Beautiful Numbers KickStart 2017 Round2

Problem

We consider a number to be beautiful if it consists only of the digit 1 repeated one or more times. Not all numbers are beautiful, but we can make any base 10 positive integer beautiful by writing it in another base.

Given an integer N, can you find a base B (with B > 1) to write it in such that all of its digits become 1? If there are multiple bases that satisfy this property, choose the one that maximizes the number of 1 digits.

Input

The first line of the input gives the number of test cases, T. T test cases follow. Each test case consists of one line with an integer N.

Output

For each test case, output one line containing Case #x: y, where x is the test case number (starting from 1) and y is the base described in the problem statement.

Limits

1 ≤ T ≤ 100.

Small dataset

3 ≤ N ≤ 1000.

Large dataset

3 ≤ N ≤ 10¹⁸.

Sample

beautiful number要求数的所有位都是1，对于输入的一个数，要求输出一个进制，使得该数为beautiful number，且长度最大。

容易想到的解法，可以用于小数据集，时间复杂度为O(NlogN)。进制从2开始，循环至N-1，尝试该进制下是否是beautiful。

import java.util.*;
public class Solution{
    public static void main(String[] args) {
        Scanner scan = new Scanner(System.in);
        int n = 0;
        if(scan.hasNext()) {
            n = Integer.parseInt(scan.next());
        }
        int[] res = new int[n];
        for(int i = 0; i < n; i++) {
            if(scan.hasNext()) {
                res[i] = helper(Integer.parseInt(scan.next()));
            }
        }
        for(int i = 0; i < n; i++) {
            System.out.println("Case #" + (i + 1) + ": " + res[i]);
        }
        return;
    }
    
    public static int helper(int num) {
        for(int i = 2; i < num; i++) {
            int src = num;
            while(src > 0) {
                //System.out.println("src" + src + "i" + i + "余数："+ (src % i));
                if(src % i == 1) {
                    src = src / i;
                }  else break;
            }
            //System.out.println();
            if(src == 0) return i;
        }
        return num - 1;
    }
}

大数据集合的解法：3 <= N <= 10^18。此时只能用long类型，long类型最大数值为2^64 - 1 = 9223372036854775807 ～ 4 * 10 ^ 18。所以N转换成beautiful number后的长度不会超过64（～logN）。

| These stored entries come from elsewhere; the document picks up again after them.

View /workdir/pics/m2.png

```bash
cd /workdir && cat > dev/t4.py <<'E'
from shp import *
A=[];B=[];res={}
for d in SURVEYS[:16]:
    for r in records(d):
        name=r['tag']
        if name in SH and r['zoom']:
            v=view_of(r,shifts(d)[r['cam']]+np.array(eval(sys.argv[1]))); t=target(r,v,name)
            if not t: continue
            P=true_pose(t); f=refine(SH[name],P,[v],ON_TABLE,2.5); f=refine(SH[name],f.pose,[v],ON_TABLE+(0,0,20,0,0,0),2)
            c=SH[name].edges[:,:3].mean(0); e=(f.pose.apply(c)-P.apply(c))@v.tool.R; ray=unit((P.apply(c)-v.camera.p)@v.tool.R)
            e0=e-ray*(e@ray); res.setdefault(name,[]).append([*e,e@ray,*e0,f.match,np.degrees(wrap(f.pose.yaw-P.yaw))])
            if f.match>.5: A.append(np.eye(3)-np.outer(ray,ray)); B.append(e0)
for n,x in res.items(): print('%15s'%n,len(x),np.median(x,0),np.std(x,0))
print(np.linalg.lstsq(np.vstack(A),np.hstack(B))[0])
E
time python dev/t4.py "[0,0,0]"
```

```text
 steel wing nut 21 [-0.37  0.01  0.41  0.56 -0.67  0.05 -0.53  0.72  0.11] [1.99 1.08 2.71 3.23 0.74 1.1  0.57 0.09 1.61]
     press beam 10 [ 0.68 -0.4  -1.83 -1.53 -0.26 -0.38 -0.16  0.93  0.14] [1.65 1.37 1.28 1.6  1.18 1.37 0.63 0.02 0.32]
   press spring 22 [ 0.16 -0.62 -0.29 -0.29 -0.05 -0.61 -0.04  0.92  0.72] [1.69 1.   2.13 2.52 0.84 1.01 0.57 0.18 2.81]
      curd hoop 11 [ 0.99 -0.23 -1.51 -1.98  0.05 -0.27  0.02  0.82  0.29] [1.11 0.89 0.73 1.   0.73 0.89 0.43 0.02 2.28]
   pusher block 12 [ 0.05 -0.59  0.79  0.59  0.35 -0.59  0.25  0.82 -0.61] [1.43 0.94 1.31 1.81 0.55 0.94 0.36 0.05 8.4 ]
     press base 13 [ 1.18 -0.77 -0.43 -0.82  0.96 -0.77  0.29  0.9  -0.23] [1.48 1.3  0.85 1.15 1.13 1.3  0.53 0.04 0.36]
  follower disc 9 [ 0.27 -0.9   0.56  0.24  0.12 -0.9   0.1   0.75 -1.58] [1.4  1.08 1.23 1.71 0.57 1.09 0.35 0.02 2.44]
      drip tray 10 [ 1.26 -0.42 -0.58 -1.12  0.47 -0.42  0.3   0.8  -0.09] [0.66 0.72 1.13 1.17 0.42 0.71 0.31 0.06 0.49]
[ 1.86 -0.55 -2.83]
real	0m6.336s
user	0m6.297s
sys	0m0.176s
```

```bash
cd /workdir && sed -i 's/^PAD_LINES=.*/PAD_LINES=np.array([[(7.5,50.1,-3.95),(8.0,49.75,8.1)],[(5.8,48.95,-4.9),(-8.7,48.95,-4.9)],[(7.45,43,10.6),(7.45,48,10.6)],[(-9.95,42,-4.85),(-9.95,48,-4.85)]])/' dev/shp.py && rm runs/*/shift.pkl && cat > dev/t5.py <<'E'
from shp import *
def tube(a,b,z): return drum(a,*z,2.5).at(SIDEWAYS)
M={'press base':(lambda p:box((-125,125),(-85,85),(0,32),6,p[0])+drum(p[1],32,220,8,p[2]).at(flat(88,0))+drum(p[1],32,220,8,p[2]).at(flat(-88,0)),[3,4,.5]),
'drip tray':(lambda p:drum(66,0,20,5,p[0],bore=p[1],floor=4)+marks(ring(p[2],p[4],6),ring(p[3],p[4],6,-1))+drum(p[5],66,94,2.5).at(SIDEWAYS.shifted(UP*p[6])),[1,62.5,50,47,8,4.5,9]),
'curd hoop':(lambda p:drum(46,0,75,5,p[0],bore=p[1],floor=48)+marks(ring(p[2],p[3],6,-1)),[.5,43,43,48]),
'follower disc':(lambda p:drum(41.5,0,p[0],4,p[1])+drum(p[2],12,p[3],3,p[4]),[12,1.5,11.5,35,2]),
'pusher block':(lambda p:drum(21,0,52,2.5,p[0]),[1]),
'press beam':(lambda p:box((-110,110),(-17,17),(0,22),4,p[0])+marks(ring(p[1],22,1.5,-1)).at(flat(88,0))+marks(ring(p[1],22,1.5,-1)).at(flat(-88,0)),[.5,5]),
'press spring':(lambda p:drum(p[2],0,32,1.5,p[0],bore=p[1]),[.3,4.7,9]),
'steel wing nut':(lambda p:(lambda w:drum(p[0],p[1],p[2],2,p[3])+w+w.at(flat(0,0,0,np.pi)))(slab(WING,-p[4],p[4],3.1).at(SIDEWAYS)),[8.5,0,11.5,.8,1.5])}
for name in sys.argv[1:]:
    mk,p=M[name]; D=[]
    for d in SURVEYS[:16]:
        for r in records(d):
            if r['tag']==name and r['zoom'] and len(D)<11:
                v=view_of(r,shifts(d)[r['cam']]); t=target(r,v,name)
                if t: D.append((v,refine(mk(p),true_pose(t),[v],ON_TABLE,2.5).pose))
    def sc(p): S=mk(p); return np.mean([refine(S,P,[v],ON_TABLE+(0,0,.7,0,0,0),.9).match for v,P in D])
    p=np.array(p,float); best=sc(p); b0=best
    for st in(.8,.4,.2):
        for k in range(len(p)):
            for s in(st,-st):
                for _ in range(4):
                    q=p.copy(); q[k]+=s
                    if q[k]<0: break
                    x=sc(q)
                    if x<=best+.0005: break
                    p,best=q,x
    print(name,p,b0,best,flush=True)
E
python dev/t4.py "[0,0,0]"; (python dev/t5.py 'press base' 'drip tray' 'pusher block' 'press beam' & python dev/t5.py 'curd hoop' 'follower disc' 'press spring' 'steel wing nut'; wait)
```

则从64开始到2，考虑每个长度是否有一种进位制使得该形式的数对应输入的num。采用二分搜索来搜索进位制，复杂度为O(logN)。每次需要将num和该长度的该进位制组成的数进行比较，组成该数字需要O(log位数)。

算法时间复杂度为O(logN*logN*logN)。

import java.util.*;
import java.io.*;
public class Solution_large {
    public static void main(String[] args) {
        Scanner in = new Scanner(new BufferedReader(new InputStreamReader(System.in)));
        int t = in.nextInt();  // Scanner has functions to read ints, longs, strings, chars, etc.
        long[] res = new long[t];
        for(int i = 0; i < t; i++) {
            res[i] = beautiful(in.nextLong());
        }
        for(int i = 0; i < t; i++) {
            System.out.println("Case #" + (i + 1) + ": " + res[i]);
        }
    }

    public static long beautiful(long num) {
        for(int bits = 64; bits >= 2; bits--) {
            long radix = getRadix(num, bits);
            if(radix != -1) return radix;
        }
        throw new IllegalStateException("should not reach here");
    }

    public static long getRadix(long n, int bits) {
        long lo = 2, hi = n;
        while(lo < hi) {
            long mid = lo + (hi - lo) / 2;
            long t = convert(mid, bits);
            if(t < n) {
                lo = mid + 1;
            } else {
                hi = mid;
            }
        }
        if(convert(lo, bits) == n) return lo;
        return -1;
    }
    public static long convert(long radix, int bits){
        long sum = 0;
        long component = 1;
        for(int i = 0; i < bits; i++) {
            if(Long.MAX_VALUE - sum < component) {
                return Long.MAX_VALUE;
            }
            sum += component;
            if(component > Long.MAX_VALUE / radix) {
                component = Long.MAX_VALUE;
            } else component = component * radix;
        }
        return sum;
    }
}

除了算法的思想重要，另外的重点是注意两个溢出条件，一个是sum的溢出，一个是component的溢出。component领先sum，所以component溢出时候，sum还不一定溢出。